The Most At-Risk Housing Markets

Affordability is challenging metros across the US, but some local markets are facing even greater hurdles, including high foreclosure rates and high rates of unemployment, among other difficulties

The nationwide housing market faces a number of challenges, but some metros are more at-risk than others. Property data provider ATTOM analyzed housing markets across the U.S. to determine which were most vulnerable to declines, based on home affordability, equity, and other measures in Q-1 2026. According to the Housing Risk Report, the riskiest markets are characterized by high rates of unemployment and high foreclosure rates.

While home prices have eased slightly from last summer’s record highs, affordability remains a challenge in much of the country.
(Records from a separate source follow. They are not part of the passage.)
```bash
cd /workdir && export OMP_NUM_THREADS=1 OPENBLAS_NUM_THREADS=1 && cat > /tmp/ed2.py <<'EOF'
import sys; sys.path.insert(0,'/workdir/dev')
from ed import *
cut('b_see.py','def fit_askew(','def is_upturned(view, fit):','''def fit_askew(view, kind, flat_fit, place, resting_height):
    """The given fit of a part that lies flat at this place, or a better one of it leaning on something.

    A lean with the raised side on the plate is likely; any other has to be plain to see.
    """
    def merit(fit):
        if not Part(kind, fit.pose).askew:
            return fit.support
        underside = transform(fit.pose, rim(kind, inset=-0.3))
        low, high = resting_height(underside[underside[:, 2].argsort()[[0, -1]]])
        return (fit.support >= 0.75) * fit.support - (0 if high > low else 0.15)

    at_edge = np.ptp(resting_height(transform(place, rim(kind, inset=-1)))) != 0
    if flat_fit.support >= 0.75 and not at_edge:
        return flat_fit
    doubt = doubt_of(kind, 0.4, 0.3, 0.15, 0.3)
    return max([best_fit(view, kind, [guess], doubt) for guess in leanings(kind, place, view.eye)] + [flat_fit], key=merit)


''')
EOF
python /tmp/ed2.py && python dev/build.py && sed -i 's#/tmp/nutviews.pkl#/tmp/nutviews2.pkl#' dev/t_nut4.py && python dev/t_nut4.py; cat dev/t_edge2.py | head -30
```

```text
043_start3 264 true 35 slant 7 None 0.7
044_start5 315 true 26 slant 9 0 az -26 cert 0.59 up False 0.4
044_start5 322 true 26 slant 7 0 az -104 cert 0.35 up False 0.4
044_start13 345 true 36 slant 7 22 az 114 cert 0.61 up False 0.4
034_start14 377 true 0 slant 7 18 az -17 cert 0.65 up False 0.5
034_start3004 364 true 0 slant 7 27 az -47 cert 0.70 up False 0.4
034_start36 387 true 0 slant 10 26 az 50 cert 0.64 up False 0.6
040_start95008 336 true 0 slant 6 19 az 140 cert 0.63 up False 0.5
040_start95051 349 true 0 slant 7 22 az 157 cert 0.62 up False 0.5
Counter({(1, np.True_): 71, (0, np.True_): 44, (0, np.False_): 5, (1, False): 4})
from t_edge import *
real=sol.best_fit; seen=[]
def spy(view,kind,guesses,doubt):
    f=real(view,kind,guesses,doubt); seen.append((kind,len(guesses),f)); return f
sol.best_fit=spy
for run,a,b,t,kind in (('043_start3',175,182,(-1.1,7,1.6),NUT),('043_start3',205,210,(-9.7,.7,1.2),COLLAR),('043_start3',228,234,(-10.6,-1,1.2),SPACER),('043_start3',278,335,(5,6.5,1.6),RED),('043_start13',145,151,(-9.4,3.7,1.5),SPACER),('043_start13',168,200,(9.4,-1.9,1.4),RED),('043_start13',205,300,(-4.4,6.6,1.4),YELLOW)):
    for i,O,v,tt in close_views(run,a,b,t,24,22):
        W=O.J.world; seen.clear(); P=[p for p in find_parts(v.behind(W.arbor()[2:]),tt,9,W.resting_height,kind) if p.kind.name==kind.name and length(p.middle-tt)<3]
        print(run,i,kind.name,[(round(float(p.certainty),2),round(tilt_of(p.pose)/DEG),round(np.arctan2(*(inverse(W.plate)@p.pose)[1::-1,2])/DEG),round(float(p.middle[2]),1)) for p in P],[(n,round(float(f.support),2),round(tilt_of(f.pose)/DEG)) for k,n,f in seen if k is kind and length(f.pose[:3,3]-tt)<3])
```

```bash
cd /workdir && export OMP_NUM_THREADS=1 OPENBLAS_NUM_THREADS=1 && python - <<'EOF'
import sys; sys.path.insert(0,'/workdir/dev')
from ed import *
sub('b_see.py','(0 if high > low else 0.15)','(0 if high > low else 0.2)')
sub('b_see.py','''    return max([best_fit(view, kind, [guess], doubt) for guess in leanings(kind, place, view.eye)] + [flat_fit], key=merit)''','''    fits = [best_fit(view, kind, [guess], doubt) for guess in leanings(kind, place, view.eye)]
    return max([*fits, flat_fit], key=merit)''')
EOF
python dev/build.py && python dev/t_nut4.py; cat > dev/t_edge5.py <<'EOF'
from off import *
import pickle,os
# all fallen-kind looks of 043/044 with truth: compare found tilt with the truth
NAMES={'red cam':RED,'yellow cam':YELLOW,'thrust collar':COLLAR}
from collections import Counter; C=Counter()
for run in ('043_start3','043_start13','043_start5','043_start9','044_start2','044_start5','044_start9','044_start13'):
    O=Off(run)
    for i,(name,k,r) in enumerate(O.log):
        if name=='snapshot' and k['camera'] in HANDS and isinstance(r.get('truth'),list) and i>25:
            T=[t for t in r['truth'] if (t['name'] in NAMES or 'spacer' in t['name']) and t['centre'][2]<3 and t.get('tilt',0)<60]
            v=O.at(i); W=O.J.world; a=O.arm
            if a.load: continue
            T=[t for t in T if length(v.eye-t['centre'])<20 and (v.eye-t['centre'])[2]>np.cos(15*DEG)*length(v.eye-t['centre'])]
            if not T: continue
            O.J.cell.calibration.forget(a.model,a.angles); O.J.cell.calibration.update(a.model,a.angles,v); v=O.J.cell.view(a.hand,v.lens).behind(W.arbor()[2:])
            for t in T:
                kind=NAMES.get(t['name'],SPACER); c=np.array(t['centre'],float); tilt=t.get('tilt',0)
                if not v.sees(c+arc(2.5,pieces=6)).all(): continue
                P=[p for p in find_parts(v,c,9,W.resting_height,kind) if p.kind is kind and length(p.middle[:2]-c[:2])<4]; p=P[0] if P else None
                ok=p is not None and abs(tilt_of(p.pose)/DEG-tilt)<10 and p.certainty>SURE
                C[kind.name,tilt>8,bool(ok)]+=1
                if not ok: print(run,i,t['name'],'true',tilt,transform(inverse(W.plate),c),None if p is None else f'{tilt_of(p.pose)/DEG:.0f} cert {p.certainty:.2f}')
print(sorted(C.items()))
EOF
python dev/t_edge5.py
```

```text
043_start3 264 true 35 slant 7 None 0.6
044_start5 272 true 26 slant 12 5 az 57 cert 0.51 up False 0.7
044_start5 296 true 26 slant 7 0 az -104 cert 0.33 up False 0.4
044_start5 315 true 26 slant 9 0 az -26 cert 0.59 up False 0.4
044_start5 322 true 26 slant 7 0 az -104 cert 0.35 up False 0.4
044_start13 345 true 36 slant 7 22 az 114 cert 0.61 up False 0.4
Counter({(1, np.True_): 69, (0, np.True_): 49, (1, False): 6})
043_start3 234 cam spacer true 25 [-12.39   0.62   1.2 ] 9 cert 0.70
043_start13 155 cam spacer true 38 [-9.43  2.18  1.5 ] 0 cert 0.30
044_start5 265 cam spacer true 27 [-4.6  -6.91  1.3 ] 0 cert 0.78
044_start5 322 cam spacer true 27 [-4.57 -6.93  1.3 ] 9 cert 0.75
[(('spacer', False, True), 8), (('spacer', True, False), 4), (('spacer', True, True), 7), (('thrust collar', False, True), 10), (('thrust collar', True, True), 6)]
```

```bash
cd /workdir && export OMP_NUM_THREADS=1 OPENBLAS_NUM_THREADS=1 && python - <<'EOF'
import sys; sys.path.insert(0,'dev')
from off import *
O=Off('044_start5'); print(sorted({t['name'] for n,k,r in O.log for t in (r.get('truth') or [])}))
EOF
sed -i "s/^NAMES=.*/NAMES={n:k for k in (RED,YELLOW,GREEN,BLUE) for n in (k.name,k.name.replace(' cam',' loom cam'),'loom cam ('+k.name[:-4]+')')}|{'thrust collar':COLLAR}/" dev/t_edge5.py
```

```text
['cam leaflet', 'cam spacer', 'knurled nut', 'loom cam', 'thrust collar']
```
The greatest risk remains in counties where unemployment rates are above 5% and homes are being foreclosed at greater rates.

- Rob Barber, CEO of ATTOM

Which counties are the riskiest?

Of the 50 riskiest counties, 12 were in Florida, nine were in California, and five each were in Illinois and New Jersey. The overall riskiest markets identified by the report were Charlotte County, Fla; Butte County, Calif.; Charles County, Md.; Shasta County, Calif.; and Cumberland County, N.J.

Which counties were deemed the least risky?

Meanwhile, some of the safest markets are located in Tennessee. Nine of the 50 least risky markets are located in Tennessee, while five are in Virginia, and four are in Michigan. The least risky counties were Chittenden County, Vt.; Rutherford County, Tenn.; Arlington County, Va.; Tippecanoe County, Ind., and Cumberland County, Maine.